This week, Treble is taking a break from music features to focus on what may be the most important day of the year — Election Day. Actually, that’s not true. This is a music feature. It just so happens to be a music feature relating to the election. As we have done with our Album of the Week Mixes and Literary Mix Project, we’ve decided to come up with a series of mixes to go along with today’s political climate. As you head off to the polls on Nov. 2, we want you to take something more with you than a cheat sheet of ballot propositions and the pride in participating in democracy. We want you to take along some sweet ass tunes. Here are seven mixes that somehow relate to issues today.

Oh, and if you want fair and balanced, you can kindly take it elsewhere. Happy listening and voting!

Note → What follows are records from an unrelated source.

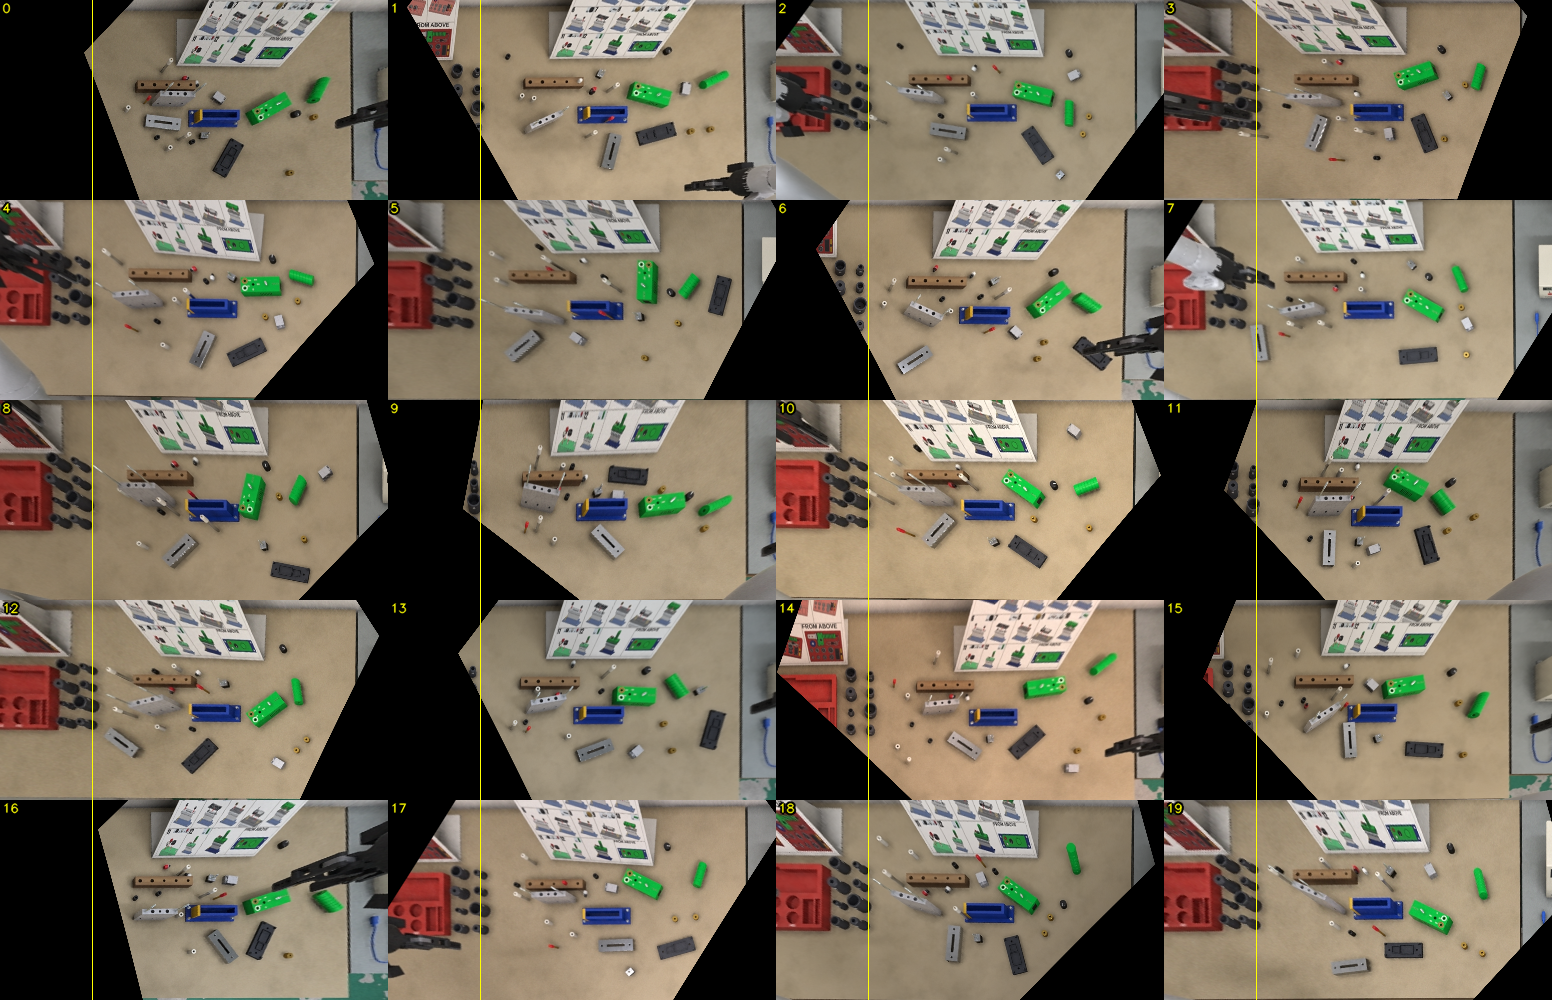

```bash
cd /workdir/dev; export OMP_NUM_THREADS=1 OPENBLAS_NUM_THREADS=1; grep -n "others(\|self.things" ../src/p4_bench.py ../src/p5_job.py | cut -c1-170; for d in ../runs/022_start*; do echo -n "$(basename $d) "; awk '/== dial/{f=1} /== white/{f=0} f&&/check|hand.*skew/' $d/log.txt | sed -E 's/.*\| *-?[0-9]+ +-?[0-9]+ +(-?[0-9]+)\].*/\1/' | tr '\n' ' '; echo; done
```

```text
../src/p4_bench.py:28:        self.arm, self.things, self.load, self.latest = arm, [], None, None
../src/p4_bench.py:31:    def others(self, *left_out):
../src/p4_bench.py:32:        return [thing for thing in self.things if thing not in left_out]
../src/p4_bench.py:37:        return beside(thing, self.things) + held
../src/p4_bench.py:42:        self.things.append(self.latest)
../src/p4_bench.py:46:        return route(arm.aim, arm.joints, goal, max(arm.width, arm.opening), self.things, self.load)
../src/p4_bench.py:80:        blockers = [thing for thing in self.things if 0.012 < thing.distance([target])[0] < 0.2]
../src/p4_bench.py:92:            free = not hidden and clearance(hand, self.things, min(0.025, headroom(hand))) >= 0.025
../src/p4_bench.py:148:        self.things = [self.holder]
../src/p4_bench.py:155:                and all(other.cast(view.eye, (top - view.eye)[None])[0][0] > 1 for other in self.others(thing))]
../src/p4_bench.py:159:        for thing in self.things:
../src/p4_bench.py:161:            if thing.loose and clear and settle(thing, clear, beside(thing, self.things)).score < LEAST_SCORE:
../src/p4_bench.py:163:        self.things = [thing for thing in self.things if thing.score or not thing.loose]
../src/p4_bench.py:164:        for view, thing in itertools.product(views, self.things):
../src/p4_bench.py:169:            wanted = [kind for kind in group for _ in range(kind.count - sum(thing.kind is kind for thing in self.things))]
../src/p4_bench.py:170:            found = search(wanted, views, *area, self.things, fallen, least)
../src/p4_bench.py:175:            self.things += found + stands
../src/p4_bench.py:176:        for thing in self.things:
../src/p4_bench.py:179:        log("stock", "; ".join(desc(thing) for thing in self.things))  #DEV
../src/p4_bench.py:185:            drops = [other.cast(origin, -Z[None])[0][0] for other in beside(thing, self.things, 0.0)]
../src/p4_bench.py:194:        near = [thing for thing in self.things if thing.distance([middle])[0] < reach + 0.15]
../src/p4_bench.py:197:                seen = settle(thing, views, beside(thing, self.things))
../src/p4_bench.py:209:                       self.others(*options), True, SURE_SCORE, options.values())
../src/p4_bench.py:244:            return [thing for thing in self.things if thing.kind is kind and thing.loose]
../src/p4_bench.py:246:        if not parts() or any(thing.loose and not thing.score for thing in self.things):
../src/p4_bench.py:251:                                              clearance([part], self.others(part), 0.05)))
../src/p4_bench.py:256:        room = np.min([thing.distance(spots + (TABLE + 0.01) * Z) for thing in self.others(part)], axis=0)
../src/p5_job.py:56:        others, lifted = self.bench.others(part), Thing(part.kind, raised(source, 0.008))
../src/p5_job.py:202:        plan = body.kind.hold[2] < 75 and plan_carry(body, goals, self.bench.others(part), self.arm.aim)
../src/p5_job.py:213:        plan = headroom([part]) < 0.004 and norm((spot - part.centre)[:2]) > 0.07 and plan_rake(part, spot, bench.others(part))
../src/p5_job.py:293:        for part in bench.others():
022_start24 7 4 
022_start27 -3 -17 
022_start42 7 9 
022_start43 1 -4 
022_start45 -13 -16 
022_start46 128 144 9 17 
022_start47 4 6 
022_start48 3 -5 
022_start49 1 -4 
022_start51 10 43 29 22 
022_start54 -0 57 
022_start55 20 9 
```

Update: Well, obviously not enough people heard these mixes and understood that they made a big mistake. When we all get rushed off to Camp X-Ray, we’ll have something to listen to on the way.
The I’m Moving to Canada Mix

We’ve all uttered it at one point or another: “If George W. Bush is re-elected, I’m moving to Canada.” It doesn’t sound bad, actually. They get free healthcare, have fewer instances of handgun-related crime and have consistently schooled us in music for the last few years. Broken Social Scene, Arcade Fire, New Pornographers anyone? Here are some songs by Canadian artists that seem to echo our Stateside discontent with the state of affairs. But some of `em are just really cool.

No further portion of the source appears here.